Пройдясь по моленной, патриарх сел к столу.

– Скажи, Иване, что имал с собою Семка?

– Святейший патриарх, дал ему я пистоли, коими ты благословил его…

– Еще?

– Еще взял он шестопер золочены перья и пансырь, юшлан короткий.

– Юшлан пластинчат, такого не было… Казны не имал ни коей?

– Сундуки в палате с казной твоей, господине, я запечатал, как лишь ты отъехал, казначей сказался больным, ушел в тот же день и, должно, извелся… нет его, а Семен не мздоимец – ушел от нас, видимо, навсегда!

– Оборотит – далеко не уйдет… Конюший как?

– Прежний, святейший господине, помер, я указал встать к тому другому старцу, справа сбруйная цела, и кони твои здоровы.

– Добро…

– Дворецкого ты с собой увез, а дети боярские и стрельцы с тобой же в пути были, пошто не вернулись все?

– Наедут все – не вопрошай, ответствуй! Нищие в избах есть?

– Нищих жилых угнал, а пришлых не звал…

– Чинил, как указано… Не время нищих призревать, когда сами пасемся гроба! Московский князь Иван Калита по три раза подавал мзду одному и тому же нищему, полагая в нем самого Христа… Мы уж в то устали верить, а вот татей и лихих людей поискать среди убогих не лишне!
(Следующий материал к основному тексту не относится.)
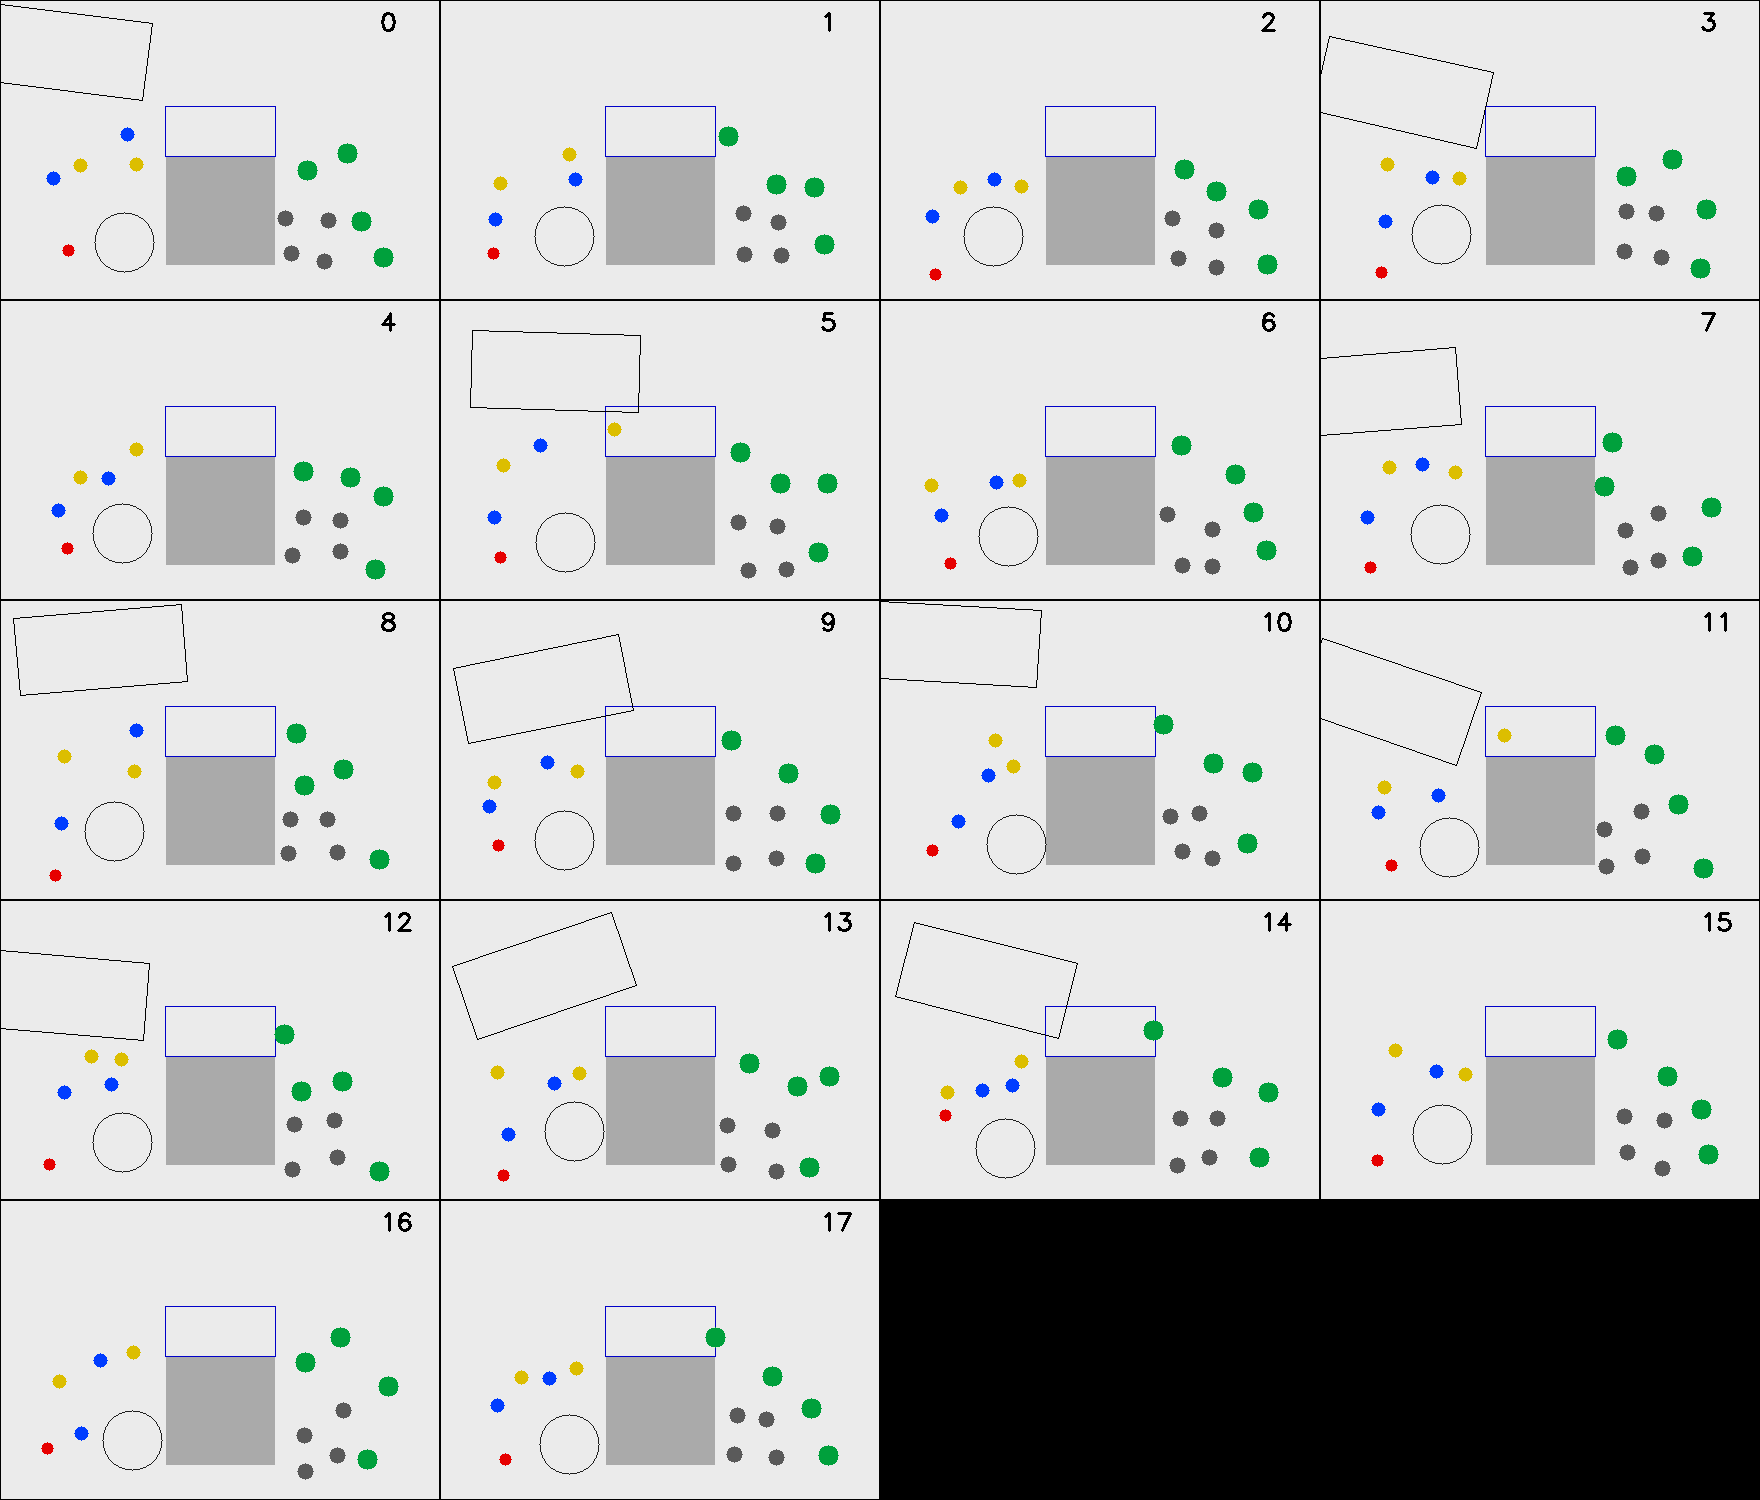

Свечи на столе нагорели, а в подсвечниках-водолеях перед образами восковые дьякон заменил на ночь сальными. Патриарх встал:

– Пойдем, раздень меня и отыди – утомлен я зело… Дьякон, взяв в шкафу из угла атласное вишневое, отороченное соболем одеяло, пошел за патриархом.

У порога «спаленки» лежал в крепком сне послушник, вывезенный недавно из Воскресенского, патриарх тронул его сафьянным сапогом:

– Страж добрый! Эй, пробудись… Но юноша лишь мычал и почесывался.

Дьякон Иван отволок его за ноги с дороги. Входя в спальну, патриарх, перед тем как молиться, еще приказал:

– Иване, заутра же учини парнишку строгий наказ: одежду менять чаще и мыться довольно…

– Исполню, святейший патриарх!

Утром рано патриарх, одетый в шелковую ризу, после обычного домашнего молитвословия сидел у стола и при свете масляного шандала выкладывал цифры расходов на листе, склеенном в столбец[150]. Перестав исчислять, прислушивался к пению за стеной обучаемых монастырским старцем певчих… Большие подсвечники-водолеи воняли салом, шипели, догорев доводы, и гасли. У образов становилось темно. Никон перевел глаза на боярина Зюзина, сидевшего за столом против патриарха.